Accolades roll in and Norman Borlaug’s revolution rolls on

AT A SPRY 93, NORMAN BORLAUG HAS NO plans to retire. Recently, Borlaug, the celebrated plant scientist, received the Congressional Gold Medal for his lifetime work of tackling world hunger. He adds that honor to a Presidential Medal of Freedom and a Nobel Peace Prize to become one of only five people to have ever achieved all three. He is now peer to Martin Luther King, Jr., Mother Teresa, Nelson Mandela and Holocaust survivor and author, Elie Wiesel.

Borlaug is the only person to have received a Peace Prize for work in agriculture. He took that honor in 1970 after years of work with wheat breeding to develop and adapt high yielding semi-dwarf wheat varieties in Mexico, Pakistan, India and China. From that work, Borlaug is credited with saving more than 1 billion people from famine and starvation. His advancements in crop production helped him become known as the “father of the green revolution” in the 1960s and 1970s.

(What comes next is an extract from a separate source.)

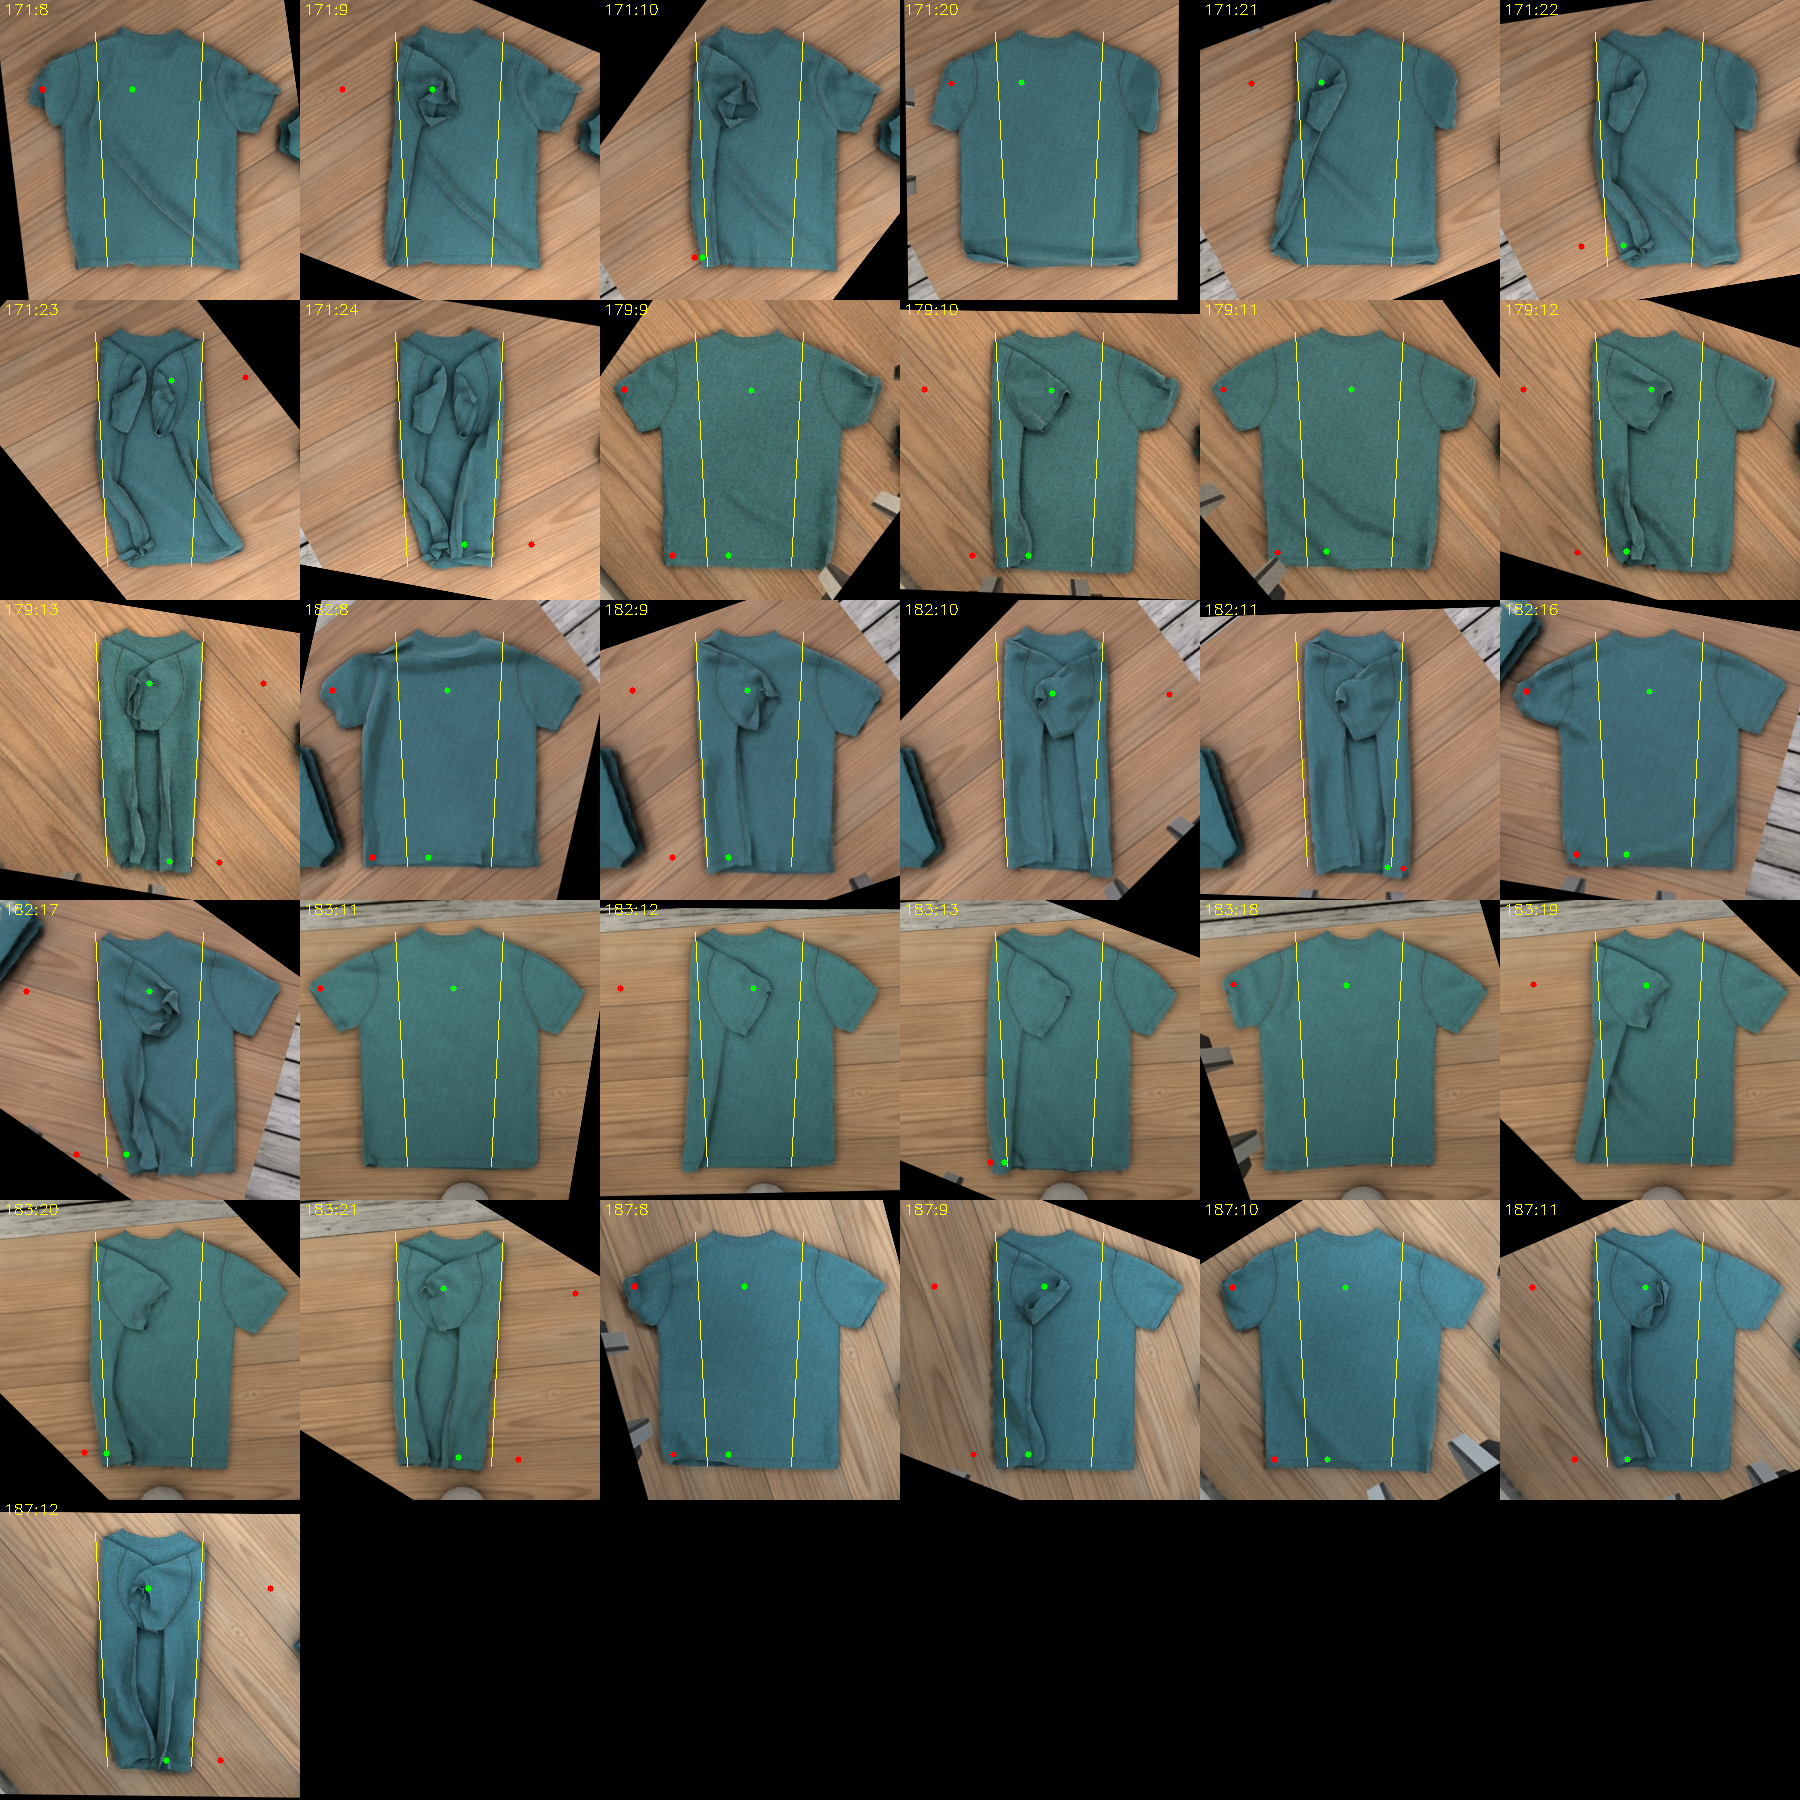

Borlaug, a farm boy from Cresco, Iowa, was born in 1914 and was of an impressionable age when depression hit the United States in the 1930s. He saw forfeiture sales, poverty and rural hunger. And it made an impression. “I saw all that unfold. And I think that had something to do with how things turned out,” he told a Dallas Morning News reporter in an interview about his career.

While Borlaug may not be traipsing through wheat fields in Mexico anymore, he still works hard to push for food security. By his tenacious nature and trading on his great credibility, Borlaug now champions wise use of biotechnology as the second round of the Green Revolution.

I was in the room a few years ago at the World Agriculture Forum in St. Louis when Borlaug opened the meeting. The forum, as these things typically are, was filled with a mix of scientists, visionaries and bureaucrats. They had flown in from various far-flung countries to discuss the world’s agriculture and food needs. Of course, questions about biotechnology were raised, and there was a great gnashing of teeth about its proper place in the world.

Norman Borlaug took the podium to vigorous applause, stood before the crowd and, without apology or reservation, admonished all of us for wavering on biotechnology. He shook his finger. He said it was time for more than talk.
That’s a tall order for a conference filled with politicians and bureaucrats. But Borlaug’s worldview reaches beyond today’s real politick. He speaks from the experience of hot dusty days in Mexican wheat fields and war-ravaged Pakistan.

Right now he believes African agriculture has potential to undergo a productive revolution of its own. But that’s why he wags a finger at the crowd. He says you can’t eat potential. It takes the reality of grain and other food to relieve misery. To help Africa, there must be some true reconciliation among food politics partisans.

At a July ceremony to deliver the medal, President Bush said, “Norman Borlaug’s life has taken him from laboratories in America and Mexico to dusty villages throughout the developing world. He’s helped inspire students at Texas A&M, where an institute bearing his name is dedicated to completing his life’s work.”

But Borlaug’s life work isn’t over. There is more work to do in the revolution. Ask him if he will ever retire and Borlaug will tell you his plan is to die with his boots on—working.